わたくしは卑しい顔をした殿方たちに、にっこり微笑む。
「申し訳ありませんが、この子は忙しいんですの。遊ぶなら他の相手を探してくださいましね」
「ほぉ、じゃあお嬢様が代わりに相手してくれるっていうのかい?」
「はっ、まさか――わたくしの相手など、神様くらいしか務まらなくってよ」
だって、どうせあと十七日で死ぬ運命ですし。
未来を生きるひとらにとって、わたくしと関わる時間など、無益に等しいでしょう?
だけど、そんなわたくしの事情など、彼らは知る由もない。
彼らは六人。皆、腰に武器を差しているわね。『ナンパ』とかいう若い男女の戯れかと思ったけど、誘拐の目的もあったのかしら? わたくしも反省しなくっちゃ。護衛でもあった殿下方の視線を集めすぎてしまったみたい。
ついでに、彼らの機嫌も損ないすぎたみたい。
「この高飛車がっ!」
先頭に立っていた一人が、剣を抜く。そして躊躇わずそれを振り下ろしてきて――。
「ルルーシェさまぁっ‼」
レミーエ嬢の叫び声が響く中、わたくしは不敵に笑みを浮かべながら、一歩も動かなかった。だって――その剣先は案の定、わたくしの鼻先で止まるんですもの。
「当たるかどうかくらい見定められますわ。だてに毎日訓練付けてもらってないですから――ねぇ、師匠?」
「まったく、こっちは心臓が止まるかと思ったけどね!」
わたくしの左右から出てくるのは、ザフィルド殿下とツェルドさん。相手が剣を抜いているからだろう。お二人もこれ見よがしに剣を鞘から引き抜いていて。

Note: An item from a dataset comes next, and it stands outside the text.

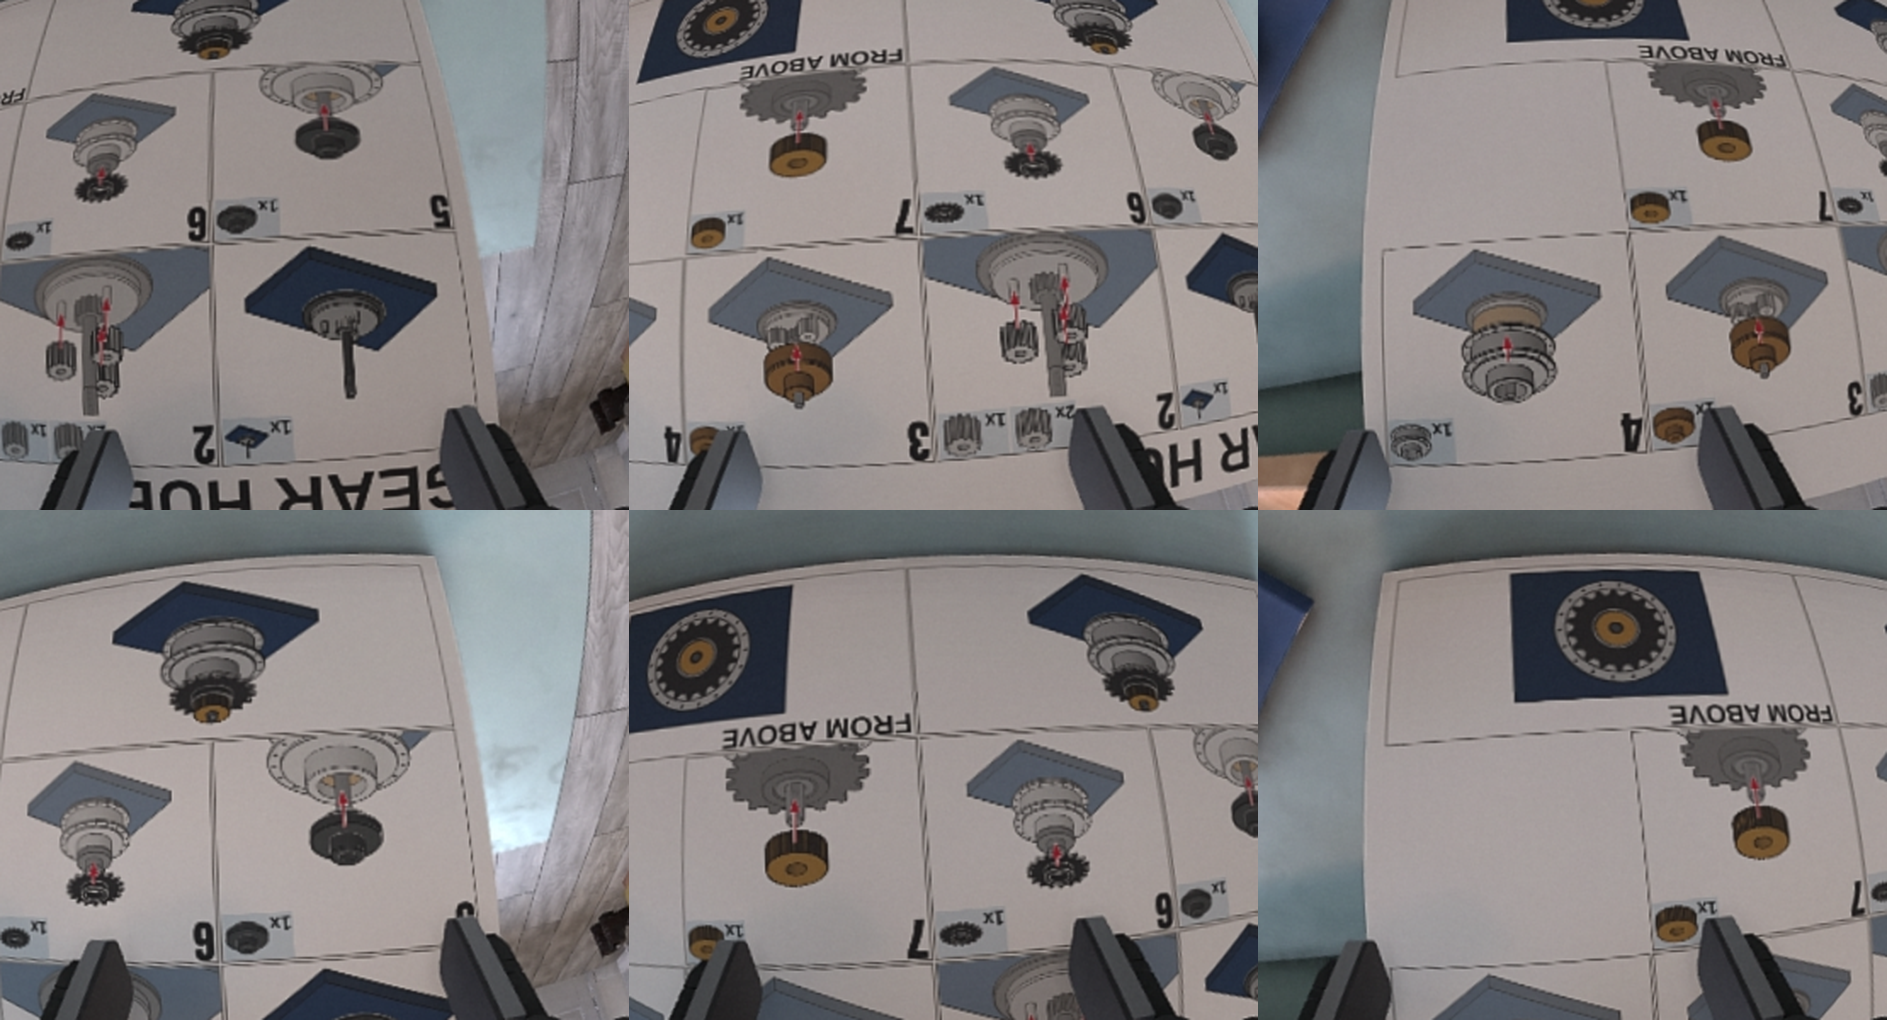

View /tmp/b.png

その凛々しい二つの背中に、わたくしも歓喜の声をあげる。
「わたくしも馬車から自分の剣を持ってきますので、少々お待ちくださいまし。実戦ですわっ!」
「ばっか‼」
ザフィルド殿下から愚弄が飛んてきますが、それどころではありませんわ。貴重な実践の機会ですもの! しかも今度は正当防衛。合法ですわ!
ルンルンと馬車に戻ろうとするわたくしの背後から、殿方らの声が聞こえる。
「ルルーシェが戻ってくるまでに片を付けたい」
「容易いな」
そして、小剣を抱えたわたくしが足取り軽く戻った時には――海賊上がりの皆様は、全員のされてしまっておりました。一人も残さず。